I have the following viewfile:

import SwiftUI

class Progress: ObservableObject {
    @Published var index = 0
}

struct RegistrationView: View {
    @ObservedObject var progress: Progress
    var body: some View {
        TabView(selection: $progress.index) {
            setUsernameView(progress: self.progress).tabItem{}.tag(0)
            setMasterPasswordView().tabItem{}.tag(1)
        }
        .tabViewStyle(PageTabViewStyle(indexDisplayMode: .always))
    }
}

when I am finished with my setUserNameView() I want to update index to 1 so that it switches to setMasterPasswordView. Im passing progress to the view and then inside to another view which updates the value.

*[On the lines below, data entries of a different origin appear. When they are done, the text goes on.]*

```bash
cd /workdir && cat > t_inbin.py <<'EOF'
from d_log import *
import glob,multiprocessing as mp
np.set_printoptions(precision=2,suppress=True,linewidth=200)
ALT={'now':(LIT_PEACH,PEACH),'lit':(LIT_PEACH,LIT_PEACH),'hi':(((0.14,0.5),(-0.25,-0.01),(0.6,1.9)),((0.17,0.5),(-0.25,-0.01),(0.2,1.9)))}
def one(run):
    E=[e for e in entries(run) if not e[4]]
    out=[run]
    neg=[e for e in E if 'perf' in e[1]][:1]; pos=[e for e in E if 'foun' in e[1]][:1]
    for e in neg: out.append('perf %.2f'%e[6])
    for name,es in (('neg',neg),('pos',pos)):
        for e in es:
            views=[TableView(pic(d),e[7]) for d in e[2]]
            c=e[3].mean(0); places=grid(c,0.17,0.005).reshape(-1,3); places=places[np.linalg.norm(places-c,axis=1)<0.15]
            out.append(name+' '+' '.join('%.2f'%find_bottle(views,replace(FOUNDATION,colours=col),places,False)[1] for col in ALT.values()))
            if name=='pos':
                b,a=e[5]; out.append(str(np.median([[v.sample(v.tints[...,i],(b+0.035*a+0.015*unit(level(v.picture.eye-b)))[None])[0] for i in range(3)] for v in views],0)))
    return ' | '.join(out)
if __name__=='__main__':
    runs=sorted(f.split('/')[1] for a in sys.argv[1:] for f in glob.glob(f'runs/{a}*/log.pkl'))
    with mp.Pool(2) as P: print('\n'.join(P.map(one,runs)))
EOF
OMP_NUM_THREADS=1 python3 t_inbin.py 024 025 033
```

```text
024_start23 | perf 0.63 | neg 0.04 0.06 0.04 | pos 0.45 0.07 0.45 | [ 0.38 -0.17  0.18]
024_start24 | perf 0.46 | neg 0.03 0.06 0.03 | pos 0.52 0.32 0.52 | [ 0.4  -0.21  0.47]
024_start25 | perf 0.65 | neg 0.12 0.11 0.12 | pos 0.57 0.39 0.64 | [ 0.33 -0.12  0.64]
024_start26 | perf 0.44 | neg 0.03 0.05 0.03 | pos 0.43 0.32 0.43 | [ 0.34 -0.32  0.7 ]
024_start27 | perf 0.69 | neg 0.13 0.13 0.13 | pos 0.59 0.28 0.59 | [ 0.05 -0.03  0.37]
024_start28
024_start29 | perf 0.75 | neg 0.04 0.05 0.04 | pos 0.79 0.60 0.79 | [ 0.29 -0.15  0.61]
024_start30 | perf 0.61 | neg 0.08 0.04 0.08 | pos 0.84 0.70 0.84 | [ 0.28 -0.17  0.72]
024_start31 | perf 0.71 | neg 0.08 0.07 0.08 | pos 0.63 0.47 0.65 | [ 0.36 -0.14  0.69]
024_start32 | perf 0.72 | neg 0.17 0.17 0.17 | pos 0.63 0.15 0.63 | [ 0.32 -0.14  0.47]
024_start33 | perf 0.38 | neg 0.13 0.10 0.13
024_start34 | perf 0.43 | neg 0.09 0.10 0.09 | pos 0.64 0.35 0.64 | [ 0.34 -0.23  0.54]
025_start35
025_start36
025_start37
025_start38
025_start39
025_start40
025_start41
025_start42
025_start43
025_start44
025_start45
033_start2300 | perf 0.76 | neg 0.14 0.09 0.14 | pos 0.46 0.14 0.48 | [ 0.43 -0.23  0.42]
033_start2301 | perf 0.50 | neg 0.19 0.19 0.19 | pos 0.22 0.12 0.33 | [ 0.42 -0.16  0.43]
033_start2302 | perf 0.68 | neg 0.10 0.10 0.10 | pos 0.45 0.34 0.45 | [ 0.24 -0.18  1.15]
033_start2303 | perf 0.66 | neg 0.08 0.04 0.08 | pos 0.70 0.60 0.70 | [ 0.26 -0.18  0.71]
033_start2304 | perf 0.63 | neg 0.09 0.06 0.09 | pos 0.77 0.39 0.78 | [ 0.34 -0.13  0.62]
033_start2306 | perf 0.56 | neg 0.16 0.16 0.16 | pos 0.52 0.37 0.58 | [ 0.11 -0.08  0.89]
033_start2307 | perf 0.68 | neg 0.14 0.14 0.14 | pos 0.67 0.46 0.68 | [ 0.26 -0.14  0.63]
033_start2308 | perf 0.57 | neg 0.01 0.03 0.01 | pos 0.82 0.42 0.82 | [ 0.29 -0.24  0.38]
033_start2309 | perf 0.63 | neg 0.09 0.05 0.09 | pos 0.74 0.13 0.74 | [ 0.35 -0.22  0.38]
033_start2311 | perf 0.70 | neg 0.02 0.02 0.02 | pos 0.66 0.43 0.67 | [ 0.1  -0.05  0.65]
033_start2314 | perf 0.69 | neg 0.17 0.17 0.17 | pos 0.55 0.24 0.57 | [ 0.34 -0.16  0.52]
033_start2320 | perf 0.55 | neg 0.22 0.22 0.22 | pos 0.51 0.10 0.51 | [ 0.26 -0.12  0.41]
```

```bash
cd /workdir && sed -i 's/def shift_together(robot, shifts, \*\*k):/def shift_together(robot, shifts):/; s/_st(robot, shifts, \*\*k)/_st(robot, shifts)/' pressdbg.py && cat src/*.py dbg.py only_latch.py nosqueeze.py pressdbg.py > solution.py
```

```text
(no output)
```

Now xcode complains: Missing argument for parameter 'progress' in call the call is in the contentView().

import SwiftUI

struct ContentView: View {
    var body: some View {
        RegistrationView()
    }
}

My question is, why does the view or any other view above RegistrationView need this object too and how do I save me from that work. I tried to make progress private but that doesn't work. I am defining the class and all other things in this view and I only need it for itself and the child of a child.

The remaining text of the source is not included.